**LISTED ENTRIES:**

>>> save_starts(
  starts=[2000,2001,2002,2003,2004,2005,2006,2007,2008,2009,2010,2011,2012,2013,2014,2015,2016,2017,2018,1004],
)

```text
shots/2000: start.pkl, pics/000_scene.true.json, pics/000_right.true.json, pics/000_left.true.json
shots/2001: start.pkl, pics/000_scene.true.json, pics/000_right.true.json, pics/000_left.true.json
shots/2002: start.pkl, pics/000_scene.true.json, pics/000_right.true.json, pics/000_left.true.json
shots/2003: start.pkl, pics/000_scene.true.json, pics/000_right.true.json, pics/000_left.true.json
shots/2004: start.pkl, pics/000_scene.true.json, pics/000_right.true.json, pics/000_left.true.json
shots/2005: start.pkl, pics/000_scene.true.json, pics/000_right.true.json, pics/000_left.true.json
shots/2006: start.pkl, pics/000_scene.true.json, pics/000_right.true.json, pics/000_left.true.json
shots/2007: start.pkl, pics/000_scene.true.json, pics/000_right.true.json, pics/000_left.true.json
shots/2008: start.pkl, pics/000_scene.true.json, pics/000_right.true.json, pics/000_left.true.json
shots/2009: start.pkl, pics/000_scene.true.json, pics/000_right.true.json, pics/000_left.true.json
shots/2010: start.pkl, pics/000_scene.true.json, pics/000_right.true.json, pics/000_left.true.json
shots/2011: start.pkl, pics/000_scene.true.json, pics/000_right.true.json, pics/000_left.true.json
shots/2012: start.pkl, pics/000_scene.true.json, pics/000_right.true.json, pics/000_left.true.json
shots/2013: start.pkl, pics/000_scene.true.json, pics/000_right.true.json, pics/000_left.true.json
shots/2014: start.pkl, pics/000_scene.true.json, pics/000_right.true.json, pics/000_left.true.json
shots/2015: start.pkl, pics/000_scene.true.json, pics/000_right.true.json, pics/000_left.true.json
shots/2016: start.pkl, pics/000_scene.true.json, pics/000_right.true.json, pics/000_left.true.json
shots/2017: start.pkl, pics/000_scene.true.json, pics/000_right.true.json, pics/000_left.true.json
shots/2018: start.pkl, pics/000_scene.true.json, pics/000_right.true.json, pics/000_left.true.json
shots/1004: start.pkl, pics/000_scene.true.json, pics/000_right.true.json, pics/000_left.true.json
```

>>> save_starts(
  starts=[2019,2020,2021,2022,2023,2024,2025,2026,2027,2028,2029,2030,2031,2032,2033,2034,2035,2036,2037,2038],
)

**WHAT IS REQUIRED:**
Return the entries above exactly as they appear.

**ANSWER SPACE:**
>>> save_starts(
  starts=[2000,2001,2002,2003,2004,2005,2006,2007,2008,2009,2010,2011,2012,2013,2014,2015,2016,2017,2018,1004],
)

```text
shots/2000: start.pkl, pics/000_scene.true.json, pics/000_right.true.json, pics/000_left.true.json
shots/2001: start.pkl, pics/000_scene.true.json, pics/000_right.true.json, pics/000_left.true.json
shots/2002: start.pkl, pics/000_scene.true.json, pics/000_right.true.json, pics/000_left.true.json
shots/2003: start.pkl, pics/000_scene.true.json, pics/000_right.true.json, pics/000_left.true.json
shots/2004: start.pkl, pics/000_scene.true.json, pics/000_right.true.json, pics/000_left.true.json
shots/2005: start.pkl, pics/000_scene.true.json, pics/000_right.true.json, pics/000_left.true.json
shots/2006: start.pkl, pics/000_scene.true.json, pics/000_right.true.json, pics/000_left.true.json
shots/2007: start.pkl, pics/000_scene.true.json, pics/000_right.true.json, pics/000_left.true.json
shots/2008: start.pkl, pics/000_scene.true.json, pics/000_right.true.json, pics/000_left.true.json
shots/2009: start.pkl, pics/000_scene.true.json, pics/000_right.true.json, pics/000_left.true.json
shots/2010: start.pkl, pics/000_scene.true.json, pics/000_right.true.json, pics/000_left.true.json
shots/2011: start.pkl, pics/000_scene.true.json, pics/000_right.true.json, pics/000_left.true.json
shots/2012: start.pkl, pics/000_scene.true.json, pics/000_right.true.json, pics/000_left.true.json
shots/2013: start.pkl, pics/000_scene.true.json, pics/000_right.true.json, pics/000_left.true.json
shots/2014: start.pkl, pics/000_scene.true.json, pics/000_right.true.json, pics/000_left.true.json
shots/2015: start.pkl, pics/000_scene.true.json, pics/000_right.true.json, pics/000_left.true.json
shots/2016: start.pkl, pics/000_scene.true.json, pics/000_right.true.json, pics/000_left.true.json
shots/2017: start.pkl, pics/000_scene.true.json, pics/000_right.true.json, pics/000_left.true.json
shots/2018: start.pkl, pics/000_scene.true.json, pics/000_right.true.json, pics/000_left.true.json
shots/1004: start.pkl, pics/000_scene.true.json, pics/000_right.true.json, pics/000_left.true.json
```

>>> save_starts(
  starts=[2019,2020,2021,2022,2023,2024,2025,2026,2027,2028,2029,2030,2031,2032,2033,2034,2035,2036,2037,2038],
)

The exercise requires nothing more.